Lo que queda del arte contemporáneo

 

Carlos Oliva Mendoza

 

 

Ahora, la pieza de la máquina quiere que la alaben.
Rilke


El arte, si es algo, es orden. Representación finita, a la que no se le debe añadir ni quitar nada. Es un eco y, por esta razón, no puede, in situ, separarse de su origen: el padecimiento de la materia transformada. Ésta es la descripción ancestral de arte.

Las artes plásticas, que deben su nombre a que no está en su naturaleza recuperar su forma —no son elásticas—, muestran, de manera radical, la situación del arte a principios del siglo XXI. Y hablo de arte en el sentido clásico del término: una interpretación del mundo que demanda un sacrificio para crear una pieza trascendente. Una forma que tenga posibilidades universales de comprensión, de comunicación y de interpelación. No importa que tales posibilidades sean negativas o positivas, importa que existan.

Podemos rastrear, entre los grandes relatos de lo bello y lo sublime, tres paradigmas en la historia de la obra pictórica: la representación, que ha sido la clave de identidad del arte; la expresión, que es el remate del arte sublime de Occidente, y el símbolo, la forma artística que no alcanzó a producir un sentido interno, independiente de la realidad exterior. Los tres paradigmas han fracasado y, desde las primeras décadas del siglo XX, no es claro cuál sea el sentido actual del arte, si es que tiene algún sentido.

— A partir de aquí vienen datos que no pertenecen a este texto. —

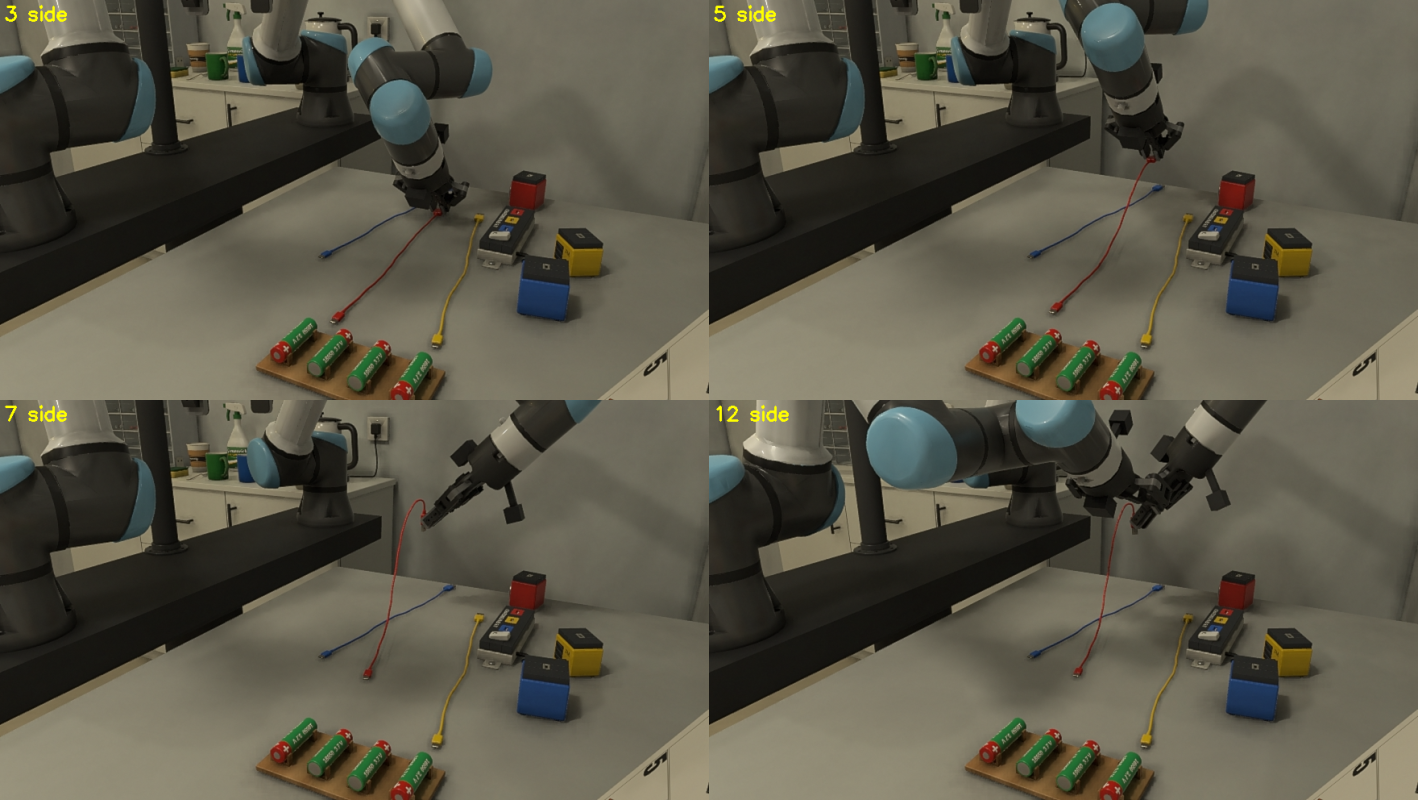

La obra de arte en la llamada tradición occidental estaba regida por la noción de representación. La obra no imitaba algo dado, sino que, de forma especulativa, participaba de una idea trascendente. El arte tenía una función elemental: mostrar el movimiento de la materia, la caducidad y permanencia de las cosas. No me detendré en la categoría de representación, baste saber que el arte gráfico deja de ser narrativo y mítico a partir del siglo XVIII para dar lugar a una obra que se concentra en la imagen y la expresividad. Esto comienza, como lo ha sugerido Gadamer, con la aparición del bodegón. Lo más significativo de este tipo de pinturas es que disponen de las cosas para el acto de contemplación radical. Todo es puesto fuera de su orden natural. Todo es, como se dice de forma elocuente, naturaleza muerta. Puede observarse tal mortandad no sólo en los clásicos bodegones de flores y frutos, sino, especialmente, en los de caza y, de manera perturbadora, en las “representaciones” de los mercados. En estos últimos se observa a los animales dispuestos para el consumo. Cercenados y exhibidos desde un principio serial. Desde esta óptica ellos son los verdaderos padres y madres de la simpleza pop de Warhol o de las folclóricas escenas de mercado de Rivera. Unas y otras reproducen formas de pensamiento extremadamente violentas que almacenan la materia y la disponen a las refinadas o inciviles apetencias del consumidor-espectador.

No obstante, hay todavía un principio que da unidad al cuadro. No es ya la participación a través de la representación del mundo, sino de la imagen misma, que ya no relata o representa divinidades, épicas o mitos de fundación, sino que se expresa a sí misma y se regodea tanto en el detalle realista —lo cual preludia la fotografía—, como en la invitación a la lectura interior del cuadro. Este tipo de arte va aparejado, por ejemplo, al nuevo tipo de vivienda. No en balde su carácter decorativo. Es una especie de compañero de la fundación de la metrópolis, la gran antecedente de la megaurbe. Es un arte para llevar a casa. No hay participación moral en este tipo de pintura, hay un acto de apropiación que empieza con la disposición de los objetos, que hace el pintor y la pintora, y termina por el sitio de la pared donde el consumidor y la consumidora cuelga la obra.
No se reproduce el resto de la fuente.